Neither H.R. 3210 nor S. 1720 was enacted.
Satellite Access to Local Stations Act. H.R. 4449, the “Satellite Access to Local
Stations Act,” would have amended both the Copyright Act and the Communications
Act to facilitate local-to-local retransmission of broadcast signals by satellite
providers. In general, the bill would have subjected the satellite providers either to
the must carry or retransmission consent requirements of the communications law.
The Copyright Act would have been amended by adding a new compulsory
license for retransmission of local signals in a new Section 122 of title 17, U.S. Code.
Local-to-local retransmissions by satellite providers would have been authorized: 1)
if retransmission was permitted under the rules of the FCC and 2) the satellite
provider made a direct or indirect charge to each subscriber, or a distributor
contracted with the satellite provider to make retransmissions to the public. No
royalty fee would have been payable for local signals under the proposed Section 122
In its detailed must carry provisions, H.R. 4449 would have required each
satellite provider serving subscribers in a local market to carry all local stations,
subject to the retransmission consent option by the broadcaster. All local signals had
to be carried on contiguous channels. Compensation to the broadcast station for local
signal carriage or for channel position would have been prohibited, except that the
satellite provider could have recovered the costs of delivering a good quality signal
to its principal headend.
H.R. 4449 was not enacted.
Multichannel Video Competition Act. S. 2494, the “Multichannel Video
Competition Act,” would have amended only the Communications Act of 1934 to
mandate local-to-local retransmission of broadcast signals by satellite providers
through must carry provisions. The bill would have established an interim regime for
carriage of local signals and would have delayed full mandatory carriage until January
1, 2002 or until the FCC adjusted its must carry rules. During the interim regime, the
satellite providers would have had to compensate a broadcast station for non-carriage
of local signals, under a compensation formula to be adopted by the FCC.
The satellite providers would also have been subject to the retransmission
consent requirements of the Communications Act, with exceptions for the signals of
noncommercial broadcast stations, and certain grandfathered signals.
S. 2494 was not enacted.
The television satellite license of the Copyright Act, 17 U.S.C. 119, expires on
December 31, 1999 unless Congress acts to extend the license. Congress will likely
be asked by one or more private sector interests to examine policy issues relating to
satellite provider retransmission of network and local signals.
The existing satellite license permits retransmission of network signals only to
“unserved households,” i.e., television households that cannot receive a predicated
Grade B intensity signal through standard over-the-air receiving equipment. Also,
former cable households must wait 90 days before getting a network signal from a
satellite provider. Since broadcasters and satellite providers have been unable to
agree on standards and procedures for determining which households are “unserved”
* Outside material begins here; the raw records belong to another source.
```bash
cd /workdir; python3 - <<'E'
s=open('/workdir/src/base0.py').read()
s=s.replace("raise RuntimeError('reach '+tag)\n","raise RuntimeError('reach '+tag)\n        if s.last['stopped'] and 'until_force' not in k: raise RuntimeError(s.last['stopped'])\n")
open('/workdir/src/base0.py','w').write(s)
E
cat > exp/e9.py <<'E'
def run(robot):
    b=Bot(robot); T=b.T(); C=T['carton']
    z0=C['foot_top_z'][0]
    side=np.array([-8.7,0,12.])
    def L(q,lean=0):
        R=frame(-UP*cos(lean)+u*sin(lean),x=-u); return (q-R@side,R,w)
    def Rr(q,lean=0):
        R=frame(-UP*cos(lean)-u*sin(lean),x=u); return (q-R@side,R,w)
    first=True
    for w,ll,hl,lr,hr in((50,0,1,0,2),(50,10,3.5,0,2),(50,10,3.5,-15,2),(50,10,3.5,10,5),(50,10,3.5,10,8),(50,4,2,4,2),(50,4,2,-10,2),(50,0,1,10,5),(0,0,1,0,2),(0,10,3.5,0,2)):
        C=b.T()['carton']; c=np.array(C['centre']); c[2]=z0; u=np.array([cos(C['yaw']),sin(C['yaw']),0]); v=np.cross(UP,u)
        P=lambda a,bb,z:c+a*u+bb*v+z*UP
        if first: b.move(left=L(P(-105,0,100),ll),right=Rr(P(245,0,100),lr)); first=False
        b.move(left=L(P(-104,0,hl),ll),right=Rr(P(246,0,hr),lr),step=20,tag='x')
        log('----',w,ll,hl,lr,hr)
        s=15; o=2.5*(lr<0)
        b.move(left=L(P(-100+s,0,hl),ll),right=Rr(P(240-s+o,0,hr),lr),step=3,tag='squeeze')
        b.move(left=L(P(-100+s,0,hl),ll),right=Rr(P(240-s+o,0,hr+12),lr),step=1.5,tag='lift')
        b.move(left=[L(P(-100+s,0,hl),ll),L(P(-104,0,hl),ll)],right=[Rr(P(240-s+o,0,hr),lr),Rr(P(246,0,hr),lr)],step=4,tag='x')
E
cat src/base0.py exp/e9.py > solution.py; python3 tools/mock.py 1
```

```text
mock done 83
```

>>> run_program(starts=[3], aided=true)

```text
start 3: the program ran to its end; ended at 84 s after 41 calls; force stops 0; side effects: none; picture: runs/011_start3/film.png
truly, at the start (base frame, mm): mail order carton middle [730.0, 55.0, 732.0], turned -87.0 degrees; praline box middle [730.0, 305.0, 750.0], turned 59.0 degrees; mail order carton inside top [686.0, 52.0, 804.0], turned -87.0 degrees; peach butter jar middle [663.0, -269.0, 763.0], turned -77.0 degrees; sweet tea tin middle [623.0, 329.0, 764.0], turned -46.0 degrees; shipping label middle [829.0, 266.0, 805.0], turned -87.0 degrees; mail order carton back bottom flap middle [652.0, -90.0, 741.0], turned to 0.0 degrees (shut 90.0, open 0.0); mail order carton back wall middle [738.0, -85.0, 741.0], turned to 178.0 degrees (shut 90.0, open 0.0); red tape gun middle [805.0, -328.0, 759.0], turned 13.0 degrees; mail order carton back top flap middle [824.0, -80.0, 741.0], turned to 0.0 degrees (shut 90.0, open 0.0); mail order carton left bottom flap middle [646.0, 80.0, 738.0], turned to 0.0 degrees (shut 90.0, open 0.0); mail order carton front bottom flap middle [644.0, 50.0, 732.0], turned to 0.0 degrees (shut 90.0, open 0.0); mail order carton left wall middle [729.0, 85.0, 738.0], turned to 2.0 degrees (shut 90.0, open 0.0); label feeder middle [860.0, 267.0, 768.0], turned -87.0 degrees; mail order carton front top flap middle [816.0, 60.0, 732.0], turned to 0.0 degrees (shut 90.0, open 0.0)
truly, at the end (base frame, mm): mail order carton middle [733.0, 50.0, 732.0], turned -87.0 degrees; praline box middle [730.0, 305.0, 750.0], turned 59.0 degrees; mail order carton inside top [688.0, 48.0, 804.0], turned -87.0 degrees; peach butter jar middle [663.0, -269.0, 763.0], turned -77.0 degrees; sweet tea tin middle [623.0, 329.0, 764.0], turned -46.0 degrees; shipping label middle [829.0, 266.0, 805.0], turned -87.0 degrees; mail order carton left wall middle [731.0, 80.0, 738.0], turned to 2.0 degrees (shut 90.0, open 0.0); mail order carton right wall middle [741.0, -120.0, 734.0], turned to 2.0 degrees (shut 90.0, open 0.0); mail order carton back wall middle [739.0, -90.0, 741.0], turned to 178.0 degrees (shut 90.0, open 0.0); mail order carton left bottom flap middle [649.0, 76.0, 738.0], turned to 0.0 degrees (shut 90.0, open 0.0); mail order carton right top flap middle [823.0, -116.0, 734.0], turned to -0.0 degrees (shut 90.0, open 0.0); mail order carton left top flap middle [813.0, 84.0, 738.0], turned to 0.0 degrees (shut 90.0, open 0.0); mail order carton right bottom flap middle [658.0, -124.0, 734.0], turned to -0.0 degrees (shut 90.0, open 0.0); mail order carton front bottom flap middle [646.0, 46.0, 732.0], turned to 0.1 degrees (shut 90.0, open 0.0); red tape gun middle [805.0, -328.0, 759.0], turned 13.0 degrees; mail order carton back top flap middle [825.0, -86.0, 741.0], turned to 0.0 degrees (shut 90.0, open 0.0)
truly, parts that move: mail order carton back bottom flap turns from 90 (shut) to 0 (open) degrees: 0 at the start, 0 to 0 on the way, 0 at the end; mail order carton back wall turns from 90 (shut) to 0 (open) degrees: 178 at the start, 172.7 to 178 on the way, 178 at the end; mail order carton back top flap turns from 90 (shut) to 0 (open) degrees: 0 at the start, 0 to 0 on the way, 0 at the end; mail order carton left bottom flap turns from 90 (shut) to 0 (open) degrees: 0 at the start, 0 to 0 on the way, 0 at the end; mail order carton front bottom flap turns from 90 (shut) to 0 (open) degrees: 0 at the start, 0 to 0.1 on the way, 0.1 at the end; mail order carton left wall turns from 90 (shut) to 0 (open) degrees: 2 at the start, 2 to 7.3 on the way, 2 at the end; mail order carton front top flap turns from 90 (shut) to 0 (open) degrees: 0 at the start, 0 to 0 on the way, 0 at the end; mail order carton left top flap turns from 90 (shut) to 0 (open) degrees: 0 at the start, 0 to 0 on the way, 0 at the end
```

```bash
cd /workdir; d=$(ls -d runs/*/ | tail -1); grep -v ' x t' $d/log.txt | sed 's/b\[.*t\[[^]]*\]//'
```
by a network, broadcasters have turned to copyright infringement suits to enforce
their rights. Satellite providers seek a legislative solution, absent an agreement with
broadcasters to resolve their disputes.
Some satellite providers seek amendment of the Copyright Act to permit localto-local satellite retransmission of broadcast signals. Broadcasters may support this
proposal but condition their support on additional legislation relating to
communications law requirements now applied to cable systems. These provisions
include retransmission consent, must carry rules, network nonduplication rules, and
syndicated and sports exclusivity rules. Cable systems argue that, if satellite providers
are allowed to retransmit local signals, they should be subject not only to the justmentioned communications law requirements, but should also be subject to program
access rules and taxation by local governmental authorities.